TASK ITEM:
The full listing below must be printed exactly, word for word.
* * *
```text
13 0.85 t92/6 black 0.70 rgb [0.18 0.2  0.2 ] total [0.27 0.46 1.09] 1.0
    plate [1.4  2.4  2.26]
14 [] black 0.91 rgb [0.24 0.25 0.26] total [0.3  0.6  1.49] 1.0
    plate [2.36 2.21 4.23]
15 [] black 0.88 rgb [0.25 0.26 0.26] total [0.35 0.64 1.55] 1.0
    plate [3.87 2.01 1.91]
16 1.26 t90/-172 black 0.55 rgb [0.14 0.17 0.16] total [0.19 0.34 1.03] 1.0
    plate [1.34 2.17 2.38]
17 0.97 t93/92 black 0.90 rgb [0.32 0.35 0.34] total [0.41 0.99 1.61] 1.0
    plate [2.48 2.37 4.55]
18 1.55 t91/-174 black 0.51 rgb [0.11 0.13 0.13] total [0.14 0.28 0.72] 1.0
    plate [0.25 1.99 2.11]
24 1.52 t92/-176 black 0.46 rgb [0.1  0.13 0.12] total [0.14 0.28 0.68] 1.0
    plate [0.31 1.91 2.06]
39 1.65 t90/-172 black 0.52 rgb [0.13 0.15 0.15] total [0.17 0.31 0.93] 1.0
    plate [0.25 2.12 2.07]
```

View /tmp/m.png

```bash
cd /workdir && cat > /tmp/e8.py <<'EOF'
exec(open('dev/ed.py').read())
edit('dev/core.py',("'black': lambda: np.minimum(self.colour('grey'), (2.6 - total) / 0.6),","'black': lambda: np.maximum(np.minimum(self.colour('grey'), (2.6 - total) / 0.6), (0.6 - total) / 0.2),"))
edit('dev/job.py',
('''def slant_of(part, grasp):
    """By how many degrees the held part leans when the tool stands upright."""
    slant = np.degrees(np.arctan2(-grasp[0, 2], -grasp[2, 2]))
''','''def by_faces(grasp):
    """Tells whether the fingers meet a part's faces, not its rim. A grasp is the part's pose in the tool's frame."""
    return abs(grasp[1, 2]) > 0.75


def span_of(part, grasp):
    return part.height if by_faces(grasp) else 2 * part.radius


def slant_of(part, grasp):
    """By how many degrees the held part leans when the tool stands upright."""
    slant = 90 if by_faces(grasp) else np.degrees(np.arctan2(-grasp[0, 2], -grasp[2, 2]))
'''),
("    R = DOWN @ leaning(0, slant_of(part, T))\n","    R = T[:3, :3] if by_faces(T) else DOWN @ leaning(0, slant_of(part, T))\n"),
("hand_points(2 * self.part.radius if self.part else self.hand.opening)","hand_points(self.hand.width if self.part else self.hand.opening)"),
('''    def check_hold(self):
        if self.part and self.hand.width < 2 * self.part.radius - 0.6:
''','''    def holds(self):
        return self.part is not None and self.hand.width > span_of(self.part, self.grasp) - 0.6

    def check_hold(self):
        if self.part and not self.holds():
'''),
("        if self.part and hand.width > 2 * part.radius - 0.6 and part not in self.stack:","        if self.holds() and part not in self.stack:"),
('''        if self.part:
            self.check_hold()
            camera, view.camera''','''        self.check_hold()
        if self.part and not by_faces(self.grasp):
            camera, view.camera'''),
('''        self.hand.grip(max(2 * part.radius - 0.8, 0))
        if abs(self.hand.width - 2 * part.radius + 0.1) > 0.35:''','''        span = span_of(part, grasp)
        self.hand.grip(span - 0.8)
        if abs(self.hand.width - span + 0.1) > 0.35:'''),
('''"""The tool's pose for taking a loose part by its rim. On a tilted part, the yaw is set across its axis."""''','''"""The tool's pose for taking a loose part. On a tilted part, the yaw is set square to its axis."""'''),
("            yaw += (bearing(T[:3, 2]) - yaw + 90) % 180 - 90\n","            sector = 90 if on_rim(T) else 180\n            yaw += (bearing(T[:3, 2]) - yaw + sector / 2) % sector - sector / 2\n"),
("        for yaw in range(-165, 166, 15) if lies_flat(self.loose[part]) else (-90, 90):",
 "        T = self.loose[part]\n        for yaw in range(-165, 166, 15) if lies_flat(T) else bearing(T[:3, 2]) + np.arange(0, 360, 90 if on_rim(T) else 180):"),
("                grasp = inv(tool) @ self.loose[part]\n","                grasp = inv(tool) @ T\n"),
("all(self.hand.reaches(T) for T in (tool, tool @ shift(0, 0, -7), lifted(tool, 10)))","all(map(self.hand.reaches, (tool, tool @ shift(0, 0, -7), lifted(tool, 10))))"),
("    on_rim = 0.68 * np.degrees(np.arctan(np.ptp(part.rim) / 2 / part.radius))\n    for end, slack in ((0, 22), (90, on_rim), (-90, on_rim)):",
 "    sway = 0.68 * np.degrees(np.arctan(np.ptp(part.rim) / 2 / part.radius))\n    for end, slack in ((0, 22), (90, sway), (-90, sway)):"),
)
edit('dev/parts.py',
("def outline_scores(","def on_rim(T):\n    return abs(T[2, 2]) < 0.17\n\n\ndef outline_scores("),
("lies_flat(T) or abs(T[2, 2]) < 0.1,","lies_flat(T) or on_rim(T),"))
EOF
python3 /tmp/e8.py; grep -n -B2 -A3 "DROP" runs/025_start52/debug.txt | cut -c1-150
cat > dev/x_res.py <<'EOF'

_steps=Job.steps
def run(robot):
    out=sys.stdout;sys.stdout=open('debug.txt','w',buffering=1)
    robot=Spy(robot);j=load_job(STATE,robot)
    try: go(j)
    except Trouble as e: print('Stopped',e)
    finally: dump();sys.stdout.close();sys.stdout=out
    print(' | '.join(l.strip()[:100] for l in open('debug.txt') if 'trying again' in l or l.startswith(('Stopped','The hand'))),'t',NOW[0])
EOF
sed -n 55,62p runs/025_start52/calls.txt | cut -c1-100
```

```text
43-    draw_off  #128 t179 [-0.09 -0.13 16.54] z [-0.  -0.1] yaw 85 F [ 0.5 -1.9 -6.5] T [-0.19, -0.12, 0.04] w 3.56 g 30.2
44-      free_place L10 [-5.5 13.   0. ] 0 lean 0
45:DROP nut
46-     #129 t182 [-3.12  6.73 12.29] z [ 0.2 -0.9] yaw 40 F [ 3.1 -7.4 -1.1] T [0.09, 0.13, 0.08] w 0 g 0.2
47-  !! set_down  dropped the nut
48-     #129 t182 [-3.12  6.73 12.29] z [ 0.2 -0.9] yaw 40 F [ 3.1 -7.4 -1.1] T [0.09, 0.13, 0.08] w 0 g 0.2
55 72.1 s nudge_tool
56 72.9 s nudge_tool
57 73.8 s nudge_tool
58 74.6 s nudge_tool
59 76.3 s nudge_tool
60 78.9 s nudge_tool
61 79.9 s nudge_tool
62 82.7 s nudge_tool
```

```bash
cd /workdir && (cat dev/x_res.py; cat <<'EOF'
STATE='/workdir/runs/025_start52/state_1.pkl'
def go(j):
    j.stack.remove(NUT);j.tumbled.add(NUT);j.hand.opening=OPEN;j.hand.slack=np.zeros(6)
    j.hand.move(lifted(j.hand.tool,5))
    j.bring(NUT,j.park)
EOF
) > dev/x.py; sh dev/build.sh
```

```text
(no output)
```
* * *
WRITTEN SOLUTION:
```text
13 0.85 t92/6 black 0.70 rgb [0.18 0.2  0.2 ] total [0.27 0.46 1.09] 1.0
    plate [1.4  2.4  2.26]
14 [] black 0.91 rgb [0.24 0.25 0.26] total [0.3  0.6  1.49] 1.0
    plate [2.36 2.21 4.23]
15 [] black 0.88 rgb [0.25 0.26 0.26] total [0.35 0.64 1.55] 1.0
    plate [3.87 2.01 1.91]
16 1.26 t90/-172 black 0.55 rgb [0.14 0.17 0.16] total [0.19 0.34 1.03] 1.0
    plate [1.34 2.17 2.38]
17 0.97 t93/92 black 0.90 rgb [0.32 0.35 0.34] total [0.41 0.99 1.61] 1.0
    plate [2.48 2.37 4.55]
18 1.55 t91/-174 black 0.51 rgb [0.11 0.13 0.13] total [0.14 0.28 0.72] 1.0
    plate [0.25 1.99 2.11]
24 1.52 t92/-176 black 0.46 rgb [0.1  0.13 0.12] total [0.14 0.28 0.68] 1.0
    plate [0.31 1.91 2.06]
39 1.65 t90/-172 black 0.52 rgb [0.13 0.15 0.15] total [0.17 0.31 0.93] 1.0
    plate [0.25 2.12 2.07]
```

View /tmp/m.png

```bash
cd /workdir && cat > /tmp/e8.py <<'EOF'
exec(open('dev/ed.py').read())
edit('dev/core.py',("'black': lambda: np.minimum(self.colour('grey'), (2.6 - total) / 0.6),","'black': lambda: np.maximum(np.minimum(self.colour('grey'), (2.6 - total) / 0.6), (0.6 - total) / 0.2),"))
edit('dev/job.py',
('''def slant_of(part, grasp):
    """By how many degrees the held part leans when the tool stands upright."""
    slant = np.degrees(np.arctan2(-grasp[0, 2], -grasp[2, 2]))
''','''def by_faces(grasp):
    """Tells whether the fingers meet a part's faces, not its rim. A grasp is the part's pose in the tool's frame."""
    return abs(grasp[1, 2]) > 0.75


def span_of(part, grasp):
    return part.height if by_faces(grasp) else 2 * part.radius


def slant_of(part, grasp):
    """By how many degrees the held part leans when the tool stands upright."""
    slant = 90 if by_faces(grasp) else np.degrees(np.arctan2(-grasp[0, 2], -grasp[2, 2]))
'''),
("    R = DOWN @ leaning(0, slant_of(part, T))\n","    R = T[:3, :3] if by_faces(T) else DOWN @ leaning(0, slant_of(part, T))\n"),
("hand_points(2 * self.part.radius if self.part else self.hand.opening)","hand_points(self.hand.width if self.part else self.hand.opening)"),
('''    def check_hold(self):
        if self.part and self.hand.width < 2 * self.part.radius - 0.6:
''','''    def holds(self):
        return self.part is not None and self.hand.width > span_of(self.part, self.grasp) - 0.6

    def check_hold(self):
        if self.part and not self.holds():
'''),
("        if self.part and hand.width > 2 * part.radius - 0.6 and part not in self.stack:","        if self.holds() and part not in self.stack:"),
('''        if self.part:
            self.check_hold()
            camera, view.camera''','''        self.check_hold()
        if self.part and not by_faces(self.grasp):
            camera, view.camera'''),
('''        self.hand.grip(max(2 * part.radius - 0.8, 0))
        if abs(self.hand.width - 2 * part.radius + 0.1) > 0.35:''','''        span = span_of(part, grasp)
        self.hand.grip(span - 0.8)
        if abs(self.hand.width - span + 0.1) > 0.35:'''),
('''"""The tool's pose for taking a loose part by its rim. On a tilted part, the yaw is set across its axis."""''','''"""The tool's pose for taking a loose part. On a tilted part, the yaw is set square to its axis."""'''),
("            yaw += (bearing(T[:3, 2]) - yaw + 90) % 180 - 90\n","            sector = 90 if on_rim(T) else 180\n            yaw += (bearing(T[:3, 2]) - yaw + sector / 2) % sector - sector / 2\n"),
("        for yaw in range(-165, 166, 15) if lies_flat(self.loose[part]) else (-90, 90):",
 "        T = self.loose[part]\n        for yaw in range(-165, 166, 15) if lies_flat(T) else bearing(T[:3, 2]) + np.arange(0, 360, 90 if on_rim(T) else 180):"),
("                grasp = inv(tool) @ self.loose[part]\n","                grasp = inv(tool) @ T\n"),
("all(self.hand.reaches(T) for T in (tool, tool @ shift(0, 0, -7), lifted(tool, 10)))","all(map(self.hand.reaches, (tool, tool @ shift(0, 0, -7), lifted(tool, 10))))"),
("    on_rim = 0.68 * np.degrees(np.arctan(np.ptp(part.rim) / 2 / part.radius))\n    for end, slack in ((0, 22), (90, on_rim), (-90, on_rim)):",
 "    sway = 0.68 * np.degrees(np.arctan(np.ptp(part.rim) / 2 / part.radius))\n    for end, slack in ((0, 22), (90, sway), (-90, sway)):"),
)
edit('dev/parts.py',
("def outline_scores(","def on_rim(T):\n    return abs(T[2, 2]) < 0.17\n\n\ndef outline_scores("),
("lies_flat(T) or abs(T[2, 2]) < 0.1,","lies_flat(T) or on_rim(T),"))
EOF
python3 /tmp/e8.py; grep -n -B2 -A3 "DROP" runs/025_start52/debug.txt | cut -c1-150
cat > dev/x_res.py <<'EOF'

_steps=Job.steps
def run(robot):
    out=sys.stdout;sys.stdout=open('debug.txt','w',buffering=1)
    robot=Spy(robot);j=load_job(STATE,robot)
    try: go(j)
    except Trouble as e: print('Stopped',e)
    finally: dump();sys.stdout.close();sys.stdout=out
    print(' | '.join(l.strip()[:100] for l in open('debug.txt') if 'trying again' in l or l.startswith(('Stopped','The hand'))),'t',NOW[0])
EOF
sed -n 55,62p runs/025_start52/calls.txt | cut -c1-100
```

```text
43-    draw_off  #128 t179 [-0.09 -0.13 16.54] z [-0.  -0.1] yaw 85 F [ 0.5 -1.9 -6.5] T [-0.19, -0.12, 0.04] w 3.56 g 30.2
44-      free_place L10 [-5.5 13.   0. ] 0 lean 0
45:DROP nut
46-     #129 t182 [-3.12  6.73 12.29] z [ 0.2 -0.9] yaw 40 F [ 3.1 -7.4 -1.1] T [0.09, 0.13, 0.08] w 0 g 0.2
47-  !! set_down  dropped the nut
48-     #129 t182 [-3.12  6.73 12.29] z [ 0.2 -0.9] yaw 40 F [ 3.1 -7.4 -1.1] T [0.09, 0.13, 0.08] w 0 g 0.2
55 72.1 s nudge_tool
56 72.9 s nudge_tool
57 73.8 s nudge_tool
58 74.6 s nudge_tool
59 76.3 s nudge_tool
60 78.9 s nudge_tool
61 79.9 s nudge_tool
62 82.7 s nudge_tool
```

```bash
cd /workdir && (cat dev/x_res.py; cat <<'EOF'
STATE='/workdir/runs/025_start52/state_1.pkl'
def go(j):
    j.stack.remove(NUT);j.tumbled.add(NUT);j.hand.opening=OPEN;j.hand.slack=np.zeros(6)
    j.hand.move(lifted(j.hand.tool,5))
    j.bring(NUT,j.park)
EOF
) > dev/x.py; sh dev/build.sh
```

```text
(no output)
```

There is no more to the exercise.